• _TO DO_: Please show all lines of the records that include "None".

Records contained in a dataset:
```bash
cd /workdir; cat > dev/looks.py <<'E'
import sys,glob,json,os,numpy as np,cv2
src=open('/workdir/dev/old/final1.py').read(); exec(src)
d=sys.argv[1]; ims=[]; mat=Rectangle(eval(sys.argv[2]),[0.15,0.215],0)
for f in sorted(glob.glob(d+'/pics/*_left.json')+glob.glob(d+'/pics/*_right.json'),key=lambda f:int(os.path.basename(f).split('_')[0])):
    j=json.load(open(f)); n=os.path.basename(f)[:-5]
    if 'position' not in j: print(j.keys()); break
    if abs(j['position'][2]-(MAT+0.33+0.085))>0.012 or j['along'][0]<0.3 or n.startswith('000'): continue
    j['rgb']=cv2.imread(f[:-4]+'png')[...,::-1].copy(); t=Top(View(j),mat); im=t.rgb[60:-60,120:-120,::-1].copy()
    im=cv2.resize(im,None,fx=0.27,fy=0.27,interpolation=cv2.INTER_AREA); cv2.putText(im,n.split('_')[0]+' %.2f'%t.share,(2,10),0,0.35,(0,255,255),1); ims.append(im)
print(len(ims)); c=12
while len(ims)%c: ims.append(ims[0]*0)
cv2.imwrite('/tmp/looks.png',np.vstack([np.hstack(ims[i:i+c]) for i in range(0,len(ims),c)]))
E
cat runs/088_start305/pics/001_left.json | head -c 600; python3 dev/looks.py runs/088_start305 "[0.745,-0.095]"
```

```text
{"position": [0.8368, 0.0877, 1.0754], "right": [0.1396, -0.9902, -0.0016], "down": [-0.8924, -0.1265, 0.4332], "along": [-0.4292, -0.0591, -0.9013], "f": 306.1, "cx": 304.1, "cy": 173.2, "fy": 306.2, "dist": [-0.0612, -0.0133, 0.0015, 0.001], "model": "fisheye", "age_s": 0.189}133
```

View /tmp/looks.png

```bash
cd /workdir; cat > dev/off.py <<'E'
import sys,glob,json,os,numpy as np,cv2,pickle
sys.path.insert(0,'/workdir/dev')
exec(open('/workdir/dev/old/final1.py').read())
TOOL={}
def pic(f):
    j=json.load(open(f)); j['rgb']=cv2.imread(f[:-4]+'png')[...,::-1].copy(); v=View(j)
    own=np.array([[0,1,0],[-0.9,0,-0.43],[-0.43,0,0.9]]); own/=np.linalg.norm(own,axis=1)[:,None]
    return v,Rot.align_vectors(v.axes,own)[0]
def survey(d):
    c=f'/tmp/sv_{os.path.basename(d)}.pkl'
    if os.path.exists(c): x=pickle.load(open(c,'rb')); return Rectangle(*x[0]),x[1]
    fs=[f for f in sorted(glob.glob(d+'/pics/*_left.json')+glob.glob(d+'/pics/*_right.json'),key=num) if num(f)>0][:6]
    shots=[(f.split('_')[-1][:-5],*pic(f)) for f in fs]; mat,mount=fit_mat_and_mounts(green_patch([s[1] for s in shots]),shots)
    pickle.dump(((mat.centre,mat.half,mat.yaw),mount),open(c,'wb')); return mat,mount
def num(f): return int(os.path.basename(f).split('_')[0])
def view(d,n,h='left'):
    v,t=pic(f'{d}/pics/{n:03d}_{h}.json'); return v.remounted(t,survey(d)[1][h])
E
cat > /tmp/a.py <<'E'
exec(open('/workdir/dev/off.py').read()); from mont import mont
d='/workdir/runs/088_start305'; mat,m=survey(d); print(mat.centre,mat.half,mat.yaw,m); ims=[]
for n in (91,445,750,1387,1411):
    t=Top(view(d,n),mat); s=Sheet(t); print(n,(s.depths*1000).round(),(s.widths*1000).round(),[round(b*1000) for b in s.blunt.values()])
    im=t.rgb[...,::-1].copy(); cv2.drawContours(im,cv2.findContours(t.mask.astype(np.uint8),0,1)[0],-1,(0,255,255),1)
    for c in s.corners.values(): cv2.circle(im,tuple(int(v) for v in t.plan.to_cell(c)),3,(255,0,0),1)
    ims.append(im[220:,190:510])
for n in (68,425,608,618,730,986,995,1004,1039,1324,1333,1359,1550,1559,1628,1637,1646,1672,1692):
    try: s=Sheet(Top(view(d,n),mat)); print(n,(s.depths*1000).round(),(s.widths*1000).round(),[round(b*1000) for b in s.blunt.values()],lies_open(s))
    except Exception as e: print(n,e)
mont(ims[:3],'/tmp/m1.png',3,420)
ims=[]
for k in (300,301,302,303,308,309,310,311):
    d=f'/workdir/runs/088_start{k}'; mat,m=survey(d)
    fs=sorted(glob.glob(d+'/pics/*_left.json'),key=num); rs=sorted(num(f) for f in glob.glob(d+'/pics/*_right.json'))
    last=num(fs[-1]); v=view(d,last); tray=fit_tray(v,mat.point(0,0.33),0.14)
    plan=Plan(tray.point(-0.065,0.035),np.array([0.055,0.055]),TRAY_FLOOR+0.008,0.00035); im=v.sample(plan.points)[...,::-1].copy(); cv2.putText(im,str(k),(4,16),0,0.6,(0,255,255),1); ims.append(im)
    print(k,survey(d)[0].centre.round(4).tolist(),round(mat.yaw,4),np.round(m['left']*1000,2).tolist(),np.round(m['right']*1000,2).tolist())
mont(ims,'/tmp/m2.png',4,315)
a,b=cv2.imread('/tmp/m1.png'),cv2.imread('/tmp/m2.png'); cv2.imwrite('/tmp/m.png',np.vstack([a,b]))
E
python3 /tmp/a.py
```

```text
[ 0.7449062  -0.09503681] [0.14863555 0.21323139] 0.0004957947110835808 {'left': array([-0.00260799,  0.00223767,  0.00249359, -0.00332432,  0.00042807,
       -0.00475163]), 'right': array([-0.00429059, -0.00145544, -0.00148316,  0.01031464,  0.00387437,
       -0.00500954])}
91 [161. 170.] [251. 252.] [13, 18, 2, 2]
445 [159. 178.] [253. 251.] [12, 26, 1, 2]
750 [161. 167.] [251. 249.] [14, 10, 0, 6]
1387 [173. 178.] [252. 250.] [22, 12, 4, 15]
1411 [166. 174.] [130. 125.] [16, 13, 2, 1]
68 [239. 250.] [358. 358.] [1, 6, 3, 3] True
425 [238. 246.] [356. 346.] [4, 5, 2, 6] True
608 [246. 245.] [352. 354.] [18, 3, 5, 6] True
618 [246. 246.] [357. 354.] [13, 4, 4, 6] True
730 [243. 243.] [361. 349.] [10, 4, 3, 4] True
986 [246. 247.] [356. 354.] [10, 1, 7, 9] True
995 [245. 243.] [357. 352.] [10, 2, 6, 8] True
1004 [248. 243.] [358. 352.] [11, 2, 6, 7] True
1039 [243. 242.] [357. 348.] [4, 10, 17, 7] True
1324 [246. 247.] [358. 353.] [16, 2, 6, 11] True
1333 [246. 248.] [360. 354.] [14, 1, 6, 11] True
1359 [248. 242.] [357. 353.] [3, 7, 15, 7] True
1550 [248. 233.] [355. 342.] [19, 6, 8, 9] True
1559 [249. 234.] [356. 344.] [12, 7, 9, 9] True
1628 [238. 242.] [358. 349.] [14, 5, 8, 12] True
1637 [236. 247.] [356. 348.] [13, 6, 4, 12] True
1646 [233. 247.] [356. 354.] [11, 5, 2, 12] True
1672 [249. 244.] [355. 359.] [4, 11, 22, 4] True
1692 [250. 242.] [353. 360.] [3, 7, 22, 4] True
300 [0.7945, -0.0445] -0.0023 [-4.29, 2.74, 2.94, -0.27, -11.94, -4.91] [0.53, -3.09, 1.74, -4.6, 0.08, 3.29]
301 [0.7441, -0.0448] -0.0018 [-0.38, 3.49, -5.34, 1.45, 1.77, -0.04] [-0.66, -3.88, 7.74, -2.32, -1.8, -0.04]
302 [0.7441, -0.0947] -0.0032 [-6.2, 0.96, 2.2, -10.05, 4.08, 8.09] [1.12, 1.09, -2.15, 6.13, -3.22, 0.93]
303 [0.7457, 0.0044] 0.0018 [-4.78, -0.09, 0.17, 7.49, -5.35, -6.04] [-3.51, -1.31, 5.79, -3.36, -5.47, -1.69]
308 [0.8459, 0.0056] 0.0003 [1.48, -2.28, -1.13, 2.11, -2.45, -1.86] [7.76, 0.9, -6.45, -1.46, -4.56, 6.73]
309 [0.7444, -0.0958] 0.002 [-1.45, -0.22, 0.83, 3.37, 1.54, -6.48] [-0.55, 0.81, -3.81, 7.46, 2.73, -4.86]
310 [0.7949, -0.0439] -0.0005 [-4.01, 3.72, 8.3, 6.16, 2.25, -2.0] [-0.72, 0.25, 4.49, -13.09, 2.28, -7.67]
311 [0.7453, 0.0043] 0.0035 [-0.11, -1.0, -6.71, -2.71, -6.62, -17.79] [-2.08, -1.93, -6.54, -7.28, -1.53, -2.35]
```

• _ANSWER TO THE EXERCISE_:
    im=cv2.resize(im,None,fx=0.27,fy=0.27,interpolation=cv2.INTER_AREA); cv2.putText(im,n.split('_')[0]+' %.2f'%t.share,(2,10),0,0.35,(0,255,255),1); ims.append(im)
    own=np.array([[0,1,0],[-0.9,0,-0.43],[-0.43,0,0.9]]); own/=np.linalg.norm(own,axis=1)[:,None]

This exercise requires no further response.